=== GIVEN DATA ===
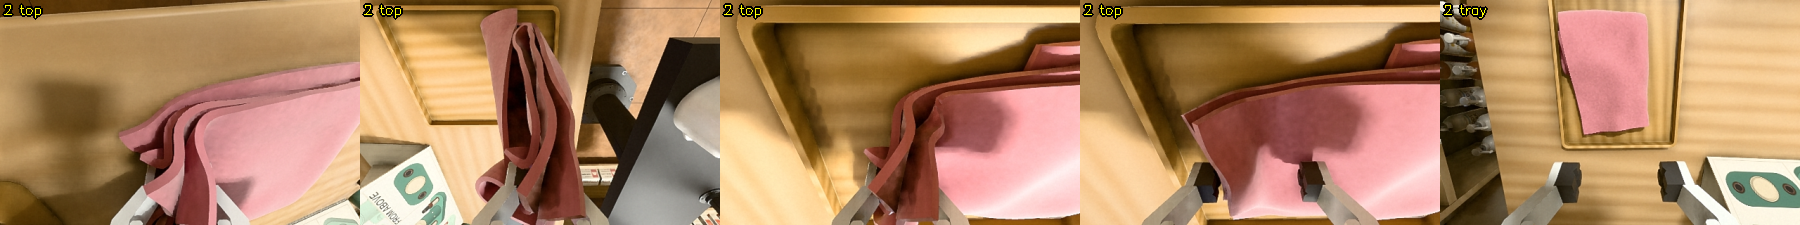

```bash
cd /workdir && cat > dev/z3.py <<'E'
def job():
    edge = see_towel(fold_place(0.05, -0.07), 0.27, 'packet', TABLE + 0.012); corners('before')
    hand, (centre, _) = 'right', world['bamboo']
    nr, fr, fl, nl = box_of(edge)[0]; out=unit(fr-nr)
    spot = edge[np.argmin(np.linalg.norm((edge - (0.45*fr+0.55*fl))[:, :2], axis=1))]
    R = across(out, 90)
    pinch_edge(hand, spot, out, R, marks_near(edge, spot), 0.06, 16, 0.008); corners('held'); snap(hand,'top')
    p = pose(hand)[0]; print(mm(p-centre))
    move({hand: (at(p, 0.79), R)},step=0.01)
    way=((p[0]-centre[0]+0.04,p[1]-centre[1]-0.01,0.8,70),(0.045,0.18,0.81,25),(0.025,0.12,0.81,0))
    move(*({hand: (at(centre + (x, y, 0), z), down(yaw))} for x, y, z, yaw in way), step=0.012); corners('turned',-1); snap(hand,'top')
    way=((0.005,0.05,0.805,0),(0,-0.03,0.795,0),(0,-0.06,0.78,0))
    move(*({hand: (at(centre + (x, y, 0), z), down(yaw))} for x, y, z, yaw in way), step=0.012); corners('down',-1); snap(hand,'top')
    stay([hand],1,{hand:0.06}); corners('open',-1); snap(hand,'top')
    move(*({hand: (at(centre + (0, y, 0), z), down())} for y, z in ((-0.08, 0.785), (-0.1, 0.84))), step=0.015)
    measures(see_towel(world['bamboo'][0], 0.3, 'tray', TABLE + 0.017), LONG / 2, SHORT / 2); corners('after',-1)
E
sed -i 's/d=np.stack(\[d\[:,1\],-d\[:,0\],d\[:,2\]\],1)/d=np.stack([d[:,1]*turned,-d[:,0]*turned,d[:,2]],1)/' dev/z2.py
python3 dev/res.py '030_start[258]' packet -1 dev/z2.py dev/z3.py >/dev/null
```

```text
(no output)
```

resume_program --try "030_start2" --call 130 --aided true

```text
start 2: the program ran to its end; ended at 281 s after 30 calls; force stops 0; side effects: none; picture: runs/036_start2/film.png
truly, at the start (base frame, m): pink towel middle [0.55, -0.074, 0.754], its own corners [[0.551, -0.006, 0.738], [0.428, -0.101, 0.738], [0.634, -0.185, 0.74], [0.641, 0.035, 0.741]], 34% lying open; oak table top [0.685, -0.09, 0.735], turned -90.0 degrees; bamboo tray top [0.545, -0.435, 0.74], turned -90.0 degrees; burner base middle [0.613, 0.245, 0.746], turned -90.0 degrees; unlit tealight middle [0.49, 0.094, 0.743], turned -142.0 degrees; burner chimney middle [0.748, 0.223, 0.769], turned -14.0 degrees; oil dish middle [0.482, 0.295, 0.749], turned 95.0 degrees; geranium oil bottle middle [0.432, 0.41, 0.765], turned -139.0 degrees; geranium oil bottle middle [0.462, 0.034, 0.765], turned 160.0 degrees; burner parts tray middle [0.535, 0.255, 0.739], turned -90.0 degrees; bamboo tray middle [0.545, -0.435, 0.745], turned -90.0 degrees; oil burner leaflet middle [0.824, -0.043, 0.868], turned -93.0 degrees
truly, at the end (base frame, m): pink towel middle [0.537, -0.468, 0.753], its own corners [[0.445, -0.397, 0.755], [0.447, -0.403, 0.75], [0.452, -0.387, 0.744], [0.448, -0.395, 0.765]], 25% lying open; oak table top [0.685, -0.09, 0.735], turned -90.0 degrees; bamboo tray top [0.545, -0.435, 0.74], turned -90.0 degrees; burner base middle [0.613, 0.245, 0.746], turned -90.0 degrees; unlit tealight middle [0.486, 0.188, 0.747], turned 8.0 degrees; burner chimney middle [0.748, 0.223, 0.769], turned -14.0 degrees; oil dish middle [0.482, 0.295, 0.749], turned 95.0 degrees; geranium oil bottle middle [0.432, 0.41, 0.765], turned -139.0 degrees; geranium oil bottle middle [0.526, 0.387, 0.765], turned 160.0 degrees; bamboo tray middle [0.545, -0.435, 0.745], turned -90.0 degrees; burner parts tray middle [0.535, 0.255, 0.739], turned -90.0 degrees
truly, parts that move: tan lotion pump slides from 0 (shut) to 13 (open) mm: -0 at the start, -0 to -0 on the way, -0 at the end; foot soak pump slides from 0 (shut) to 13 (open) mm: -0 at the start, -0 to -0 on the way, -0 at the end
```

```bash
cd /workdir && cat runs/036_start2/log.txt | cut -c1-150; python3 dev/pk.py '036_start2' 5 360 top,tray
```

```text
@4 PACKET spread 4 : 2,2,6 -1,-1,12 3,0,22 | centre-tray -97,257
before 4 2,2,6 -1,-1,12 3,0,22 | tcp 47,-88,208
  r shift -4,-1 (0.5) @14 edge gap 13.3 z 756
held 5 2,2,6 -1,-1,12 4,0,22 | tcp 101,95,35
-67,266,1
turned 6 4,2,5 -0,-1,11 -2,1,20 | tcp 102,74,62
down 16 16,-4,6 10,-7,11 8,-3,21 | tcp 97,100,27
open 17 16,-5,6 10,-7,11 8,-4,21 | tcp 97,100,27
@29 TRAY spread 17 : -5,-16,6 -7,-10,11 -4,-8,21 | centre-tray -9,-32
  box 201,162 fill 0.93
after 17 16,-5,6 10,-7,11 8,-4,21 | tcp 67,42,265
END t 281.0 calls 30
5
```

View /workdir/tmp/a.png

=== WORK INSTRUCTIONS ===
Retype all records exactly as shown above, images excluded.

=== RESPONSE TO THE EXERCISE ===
```bash
cd /workdir && cat > dev/z3.py <<'E'
def job():
    edge = see_towel(fold_place(0.05, -0.07), 0.27, 'packet', TABLE + 0.012); corners('before')
    hand, (centre, _) = 'right', world['bamboo']
    nr, fr, fl, nl = box_of(edge)[0]; out=unit(fr-nr)
    spot = edge[np.argmin(np.linalg.norm((edge - (0.45*fr+0.55*fl))[:, :2], axis=1))]
    R = across(out, 90)
    pinch_edge(hand, spot, out, R, marks_near(edge, spot), 0.06, 16, 0.008); corners('held'); snap(hand,'top')
    p = pose(hand)[0]; print(mm(p-centre))
    move({hand: (at(p, 0.79), R)},step=0.01)
    way=((p[0]-centre[0]+0.04,p[1]-centre[1]-0.01,0.8,70),(0.045,0.18,0.81,25),(0.025,0.12,0.81,0))
    move(*({hand: (at(centre + (x, y, 0), z), down(yaw))} for x, y, z, yaw in way), step=0.012); corners('turned',-1); snap(hand,'top')
    way=((0.005,0.05,0.805,0),(0,-0.03,0.795,0),(0,-0.06,0.78,0))
    move(*({hand: (at(centre + (x, y, 0), z), down(yaw))} for x, y, z, yaw in way), step=0.012); corners('down',-1); snap(hand,'top')
    stay([hand],1,{hand:0.06}); corners('open',-1); snap(hand,'top')
    move(*({hand: (at(centre + (0, y, 0), z), down())} for y, z in ((-0.08, 0.785), (-0.1, 0.84))), step=0.015)
    measures(see_towel(world['bamboo'][0], 0.3, 'tray', TABLE + 0.017), LONG / 2, SHORT / 2); corners('after',-1)
E
sed -i 's/d=np.stack(\[d\[:,1\],-d\[:,0\],d\[:,2\]\],1)/d=np.stack([d[:,1]*turned,-d[:,0]*turned,d[:,2]],1)/' dev/z2.py
python3 dev/res.py '030_start[258]' packet -1 dev/z2.py dev/z3.py >/dev/null
```

```text
(no output)
```

resume_program --try "030_start2" --call 130 --aided true

```text
start 2: the program ran to its end; ended at 281 s after 30 calls; force stops 0; side effects: none; picture: runs/036_start2/film.png
truly, at the start (base frame, m): pink towel middle [0.55, -0.074, 0.754], its own corners [[0.551, -0.006, 0.738], [0.428, -0.101, 0.738], [0.634, -0.185, 0.74], [0.641, 0.035, 0.741]], 34% lying open; oak table top [0.685, -0.09, 0.735], turned -90.0 degrees; bamboo tray top [0.545, -0.435, 0.74], turned -90.0 degrees; burner base middle [0.613, 0.245, 0.746], turned -90.0 degrees; unlit tealight middle [0.49, 0.094, 0.743], turned -142.0 degrees; burner chimney middle [0.748, 0.223, 0.769], turned -14.0 degrees; oil dish middle [0.482, 0.295, 0.749], turned 95.0 degrees; geranium oil bottle middle [0.432, 0.41, 0.765], turned -139.0 degrees; geranium oil bottle middle [0.462, 0.034, 0.765], turned 160.0 degrees; burner parts tray middle [0.535, 0.255, 0.739], turned -90.0 degrees; bamboo tray middle [0.545, -0.435, 0.745], turned -90.0 degrees; oil burner leaflet middle [0.824, -0.043, 0.868], turned -93.0 degrees
truly, at the end (base frame, m): pink towel middle [0.537, -0.468, 0.753], its own corners [[0.445, -0.397, 0.755], [0.447, -0.403, 0.75], [0.452, -0.387, 0.744], [0.448, -0.395, 0.765]], 25% lying open; oak table top [0.685, -0.09, 0.735], turned -90.0 degrees; bamboo tray top [0.545, -0.435, 0.74], turned -90.0 degrees; burner base middle [0.613, 0.245, 0.746], turned -90.0 degrees; unlit tealight middle [0.486, 0.188, 0.747], turned 8.0 degrees; burner chimney middle [0.748, 0.223, 0.769], turned -14.0 degrees; oil dish middle [0.482, 0.295, 0.749], turned 95.0 degrees; geranium oil bottle middle [0.432, 0.41, 0.765], turned -139.0 degrees; geranium oil bottle middle [0.526, 0.387, 0.765], turned 160.0 degrees; bamboo tray middle [0.545, -0.435, 0.745], turned -90.0 degrees; burner parts tray middle [0.535, 0.255, 0.739], turned -90.0 degrees
truly, parts that move: tan lotion pump slides from 0 (shut) to 13 (open) mm: -0 at the start, -0 to -0 on the way, -0 at the end; foot soak pump slides from 0 (shut) to 13 (open) mm: -0 at the start, -0 to -0 on the way, -0 at the end
```

```bash
cd /workdir && cat runs/036_start2/log.txt | cut -c1-150; python3 dev/pk.py '036_start2' 5 360 top,tray
```

```text
@4 PACKET spread 4 : 2,2,6 -1,-1,12 3,0,22 | centre-tray -97,257
before 4 2,2,6 -1,-1,12 3,0,22 | tcp 47,-88,208
  r shift -4,-1 (0.5) @14 edge gap 13.3 z 756
held 5 2,2,6 -1,-1,12 4,0,22 | tcp 101,95,35
-67,266,1
turned 6 4,2,5 -0,-1,11 -2,1,20 | tcp 102,74,62
down 16 16,-4,6 10,-7,11 8,-3,21 | tcp 97,100,27
open 17 16,-5,6 10,-7,11 8,-4,21 | tcp 97,100,27
@29 TRAY spread 17 : -5,-16,6 -7,-10,11 -4,-8,21 | centre-tray -9,-32
  box 201,162 fill 0.93
after 17 16,-5,6 10,-7,11 8,-4,21 | tcp 67,42,265
END t 281.0 calls 30
5
```

View /workdir/tmp/a.png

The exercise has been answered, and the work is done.